She sent me this YouTube video of a cat trapped in a house, that should be meowing/hissing, but instead somebody dubbed themselves going “heyyyyyyyyy” every time the cat opened its mouth.

I watched the video for awhile, getting to the end and then restarting from the beginning.

Outside the window, the sun climbed the sky and set all the puffy white clouds on fire so they fell in the river, sizzling. Think this was Thursday.

The couch hurt so I got off it and walked to the trash can where she’d thrown away my flip flops, for some reason. I put them on.

I wanted a roast beast sandwich from the Uzbek deli on the corner by the fire house; and so I began this great journey off my couch, leaving the crumbling apartment, joining the bubbling world.

Oh look at this. Outside the building, now there were purple flowers at the bottom of the staircase in a massive concrete cauldron, that had always been empty, that I assumed, the founders of this city, had used to boil heretics alive. Okay, now it has purple flowers. Cool.

Out of a doorway by the abandoned Lutheran church, a man stumbled onto the sidewalk behind me.

He looked like a zombie, minus the gore, but also in green flip flops.

Earlier today one of my friends posted this on Twitter: “Where can I score the super mega heroin, the kind that makes 2016 die forever? ”

I @‘d the friend, “If you are serious about the super heroin, you can get it at the abandoned Lutheran Church by my apartment.”

You can can get blocked for even the slightest helpful thing.

I dm’d the friend on a different platform.

You can get blocked for even the second slightest helpful thing.

I turned back and snapped a picture of the church on my cellphone and tagged the friend on Instagram.

“You taking my picture?” the flip flop zombie said.

“Heyyyyyy,” I said to the flip flop zombie. But the flip flop zombie didn’t say anything else.

The sun was killing us on that side of the street, so without discussing it, we both crossed the street into the shade of the woman’s catholic college, its big brick facade and angels up there on the roof with machine guns. I felt like I was in a slow motion flip flop chase scene, and so I laughed and laughed.

But the joy began to wear off halfway to the fire house. The guy’s flip flops were loud as hell, as if amplified. Flop flap flop flap.

I walked faster and my feet too, went flop flap flop flap.

In front of the luxury condominiums, the guy walked through a puddle made by a broken sprinkler, and his flip flops got even louder and wetter. Sucking and squishing. Fllweep flawwp flawwp vluuurt flerrrp.

I pulled over and let the guy get ahead of me so I wouldn’t have to listen anymore.

The back of his t-shirt said: If Life Gives You Lemons, Obviously, Just Have Sex With The Lemons.

He vanished around the corner, and was never seen from again.

I walked the rest of the way to the Uzbek deli, and just so you know, there is no one from Uzbekistan that works there and they don’t make or sell any Uzbek food.

The ebb and flow of change is too swift for any business around here to keep up with on something as temporarily permanent as their own sign.

As I opened the door, the clerk killed the music, 90s hip hop. After a pause where he looks me over and contemplates me, he pushes a button and rockabilly music bursts from the stereo. Reverb drums and walking bass line and sunshine guitar. Hiccup vocals.

“I’m not rockabilly, bro,” I say.

But the way he looks at me, I know that truly, in the eyes of the world, I am rockabilly now and there is nothing I can do to stop it.

White t-shirts here on out. Pomade and indigo Levis. Converse sneakers. These flip flops are going back in the trash.

I order the roast beast sandwich. The sandwich is three dollars more than it used to be because of the luxury condominiums, but I am up against a wall. I’ve Yelped the place with two stars complaining about the three dollar increase and there is nothing more I can do. My powers begin and end at Yelp.

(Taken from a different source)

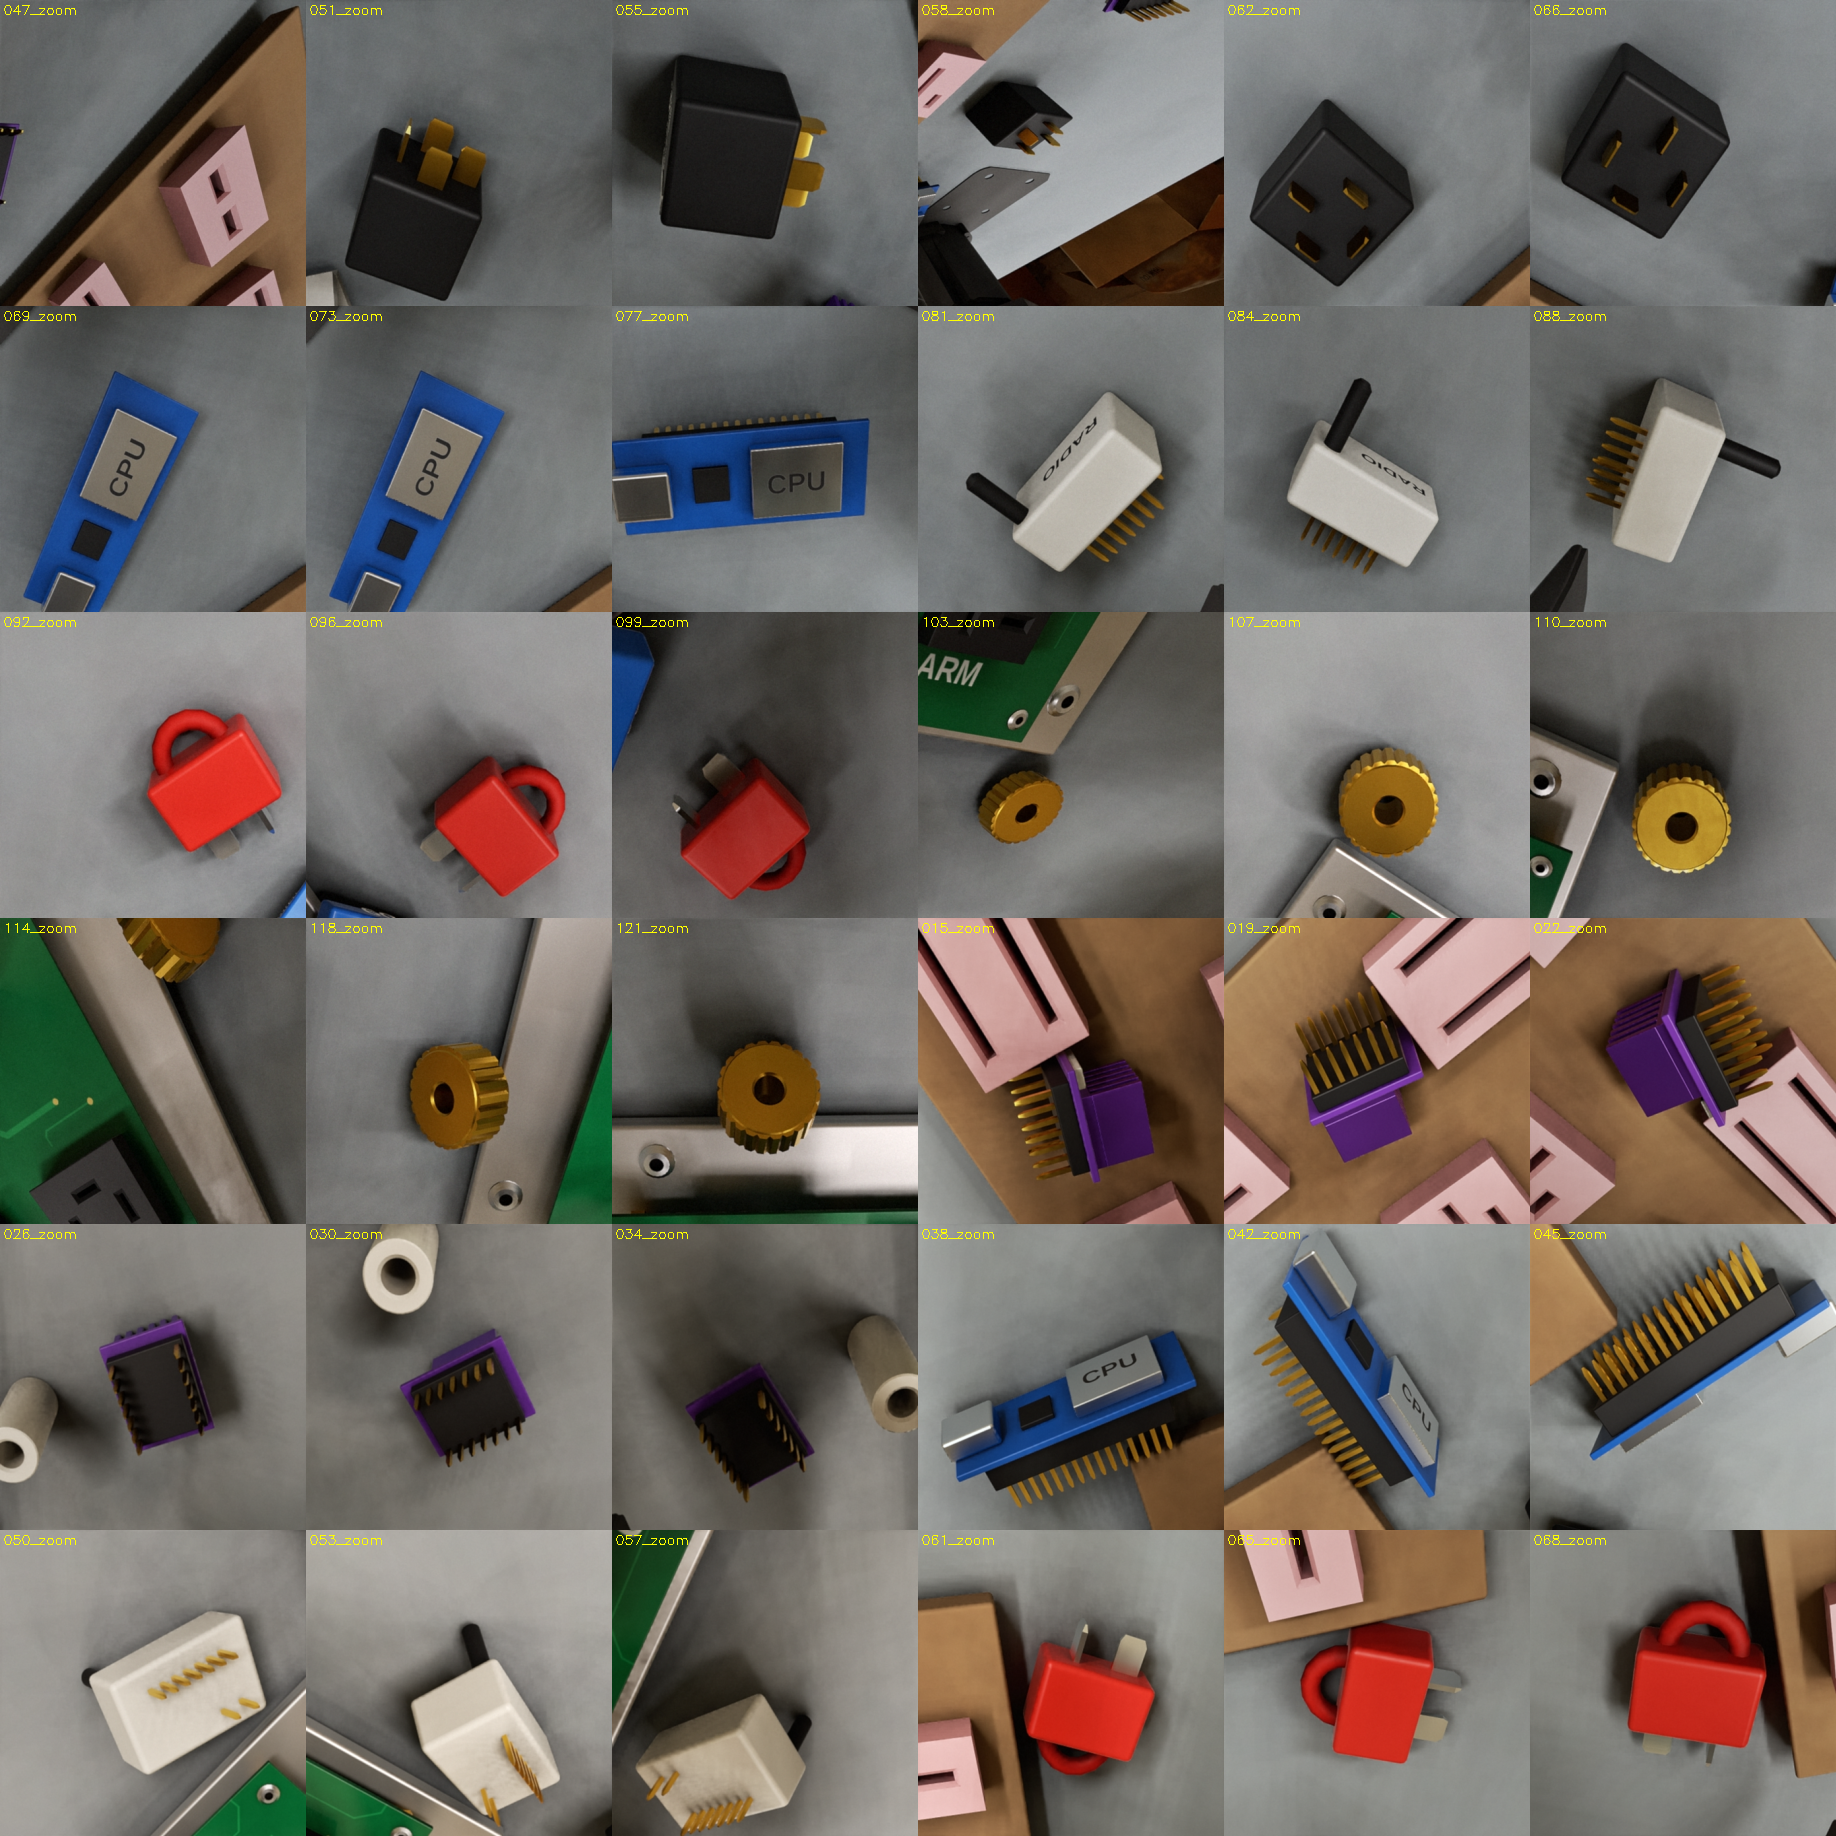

While I’m waiting for my suddenly fancy sandwich, my phone buzzes and it’s her again.

She’s found another video, a kitten escaping out of its pen by scaling an impossible glass wall, and then hopping into a different pen with an alligator, but the alligator is asleep.

The kitten crawls across the alligator’s snout. Dark scales with flecks of bright green.

And one eye of the alligator opens. An eye like a ripe lemon with a black exclamation point for a pupil.

And then the alligator rises its jaw, slowly and methodically, a drawbridge opening with a car on it … and so like this, the kitten doesn’t even notice what is happening.

But the kitten is curious, and leans over the nostrils and hanging on to the edge, shivering, it peeks into the tunnel full of jagged teeth and sinister hot breath.

And the alligator seems to smile as it benignly wheezes, “Heyyyyyyyyyyyyyyyyyyyyyyy.”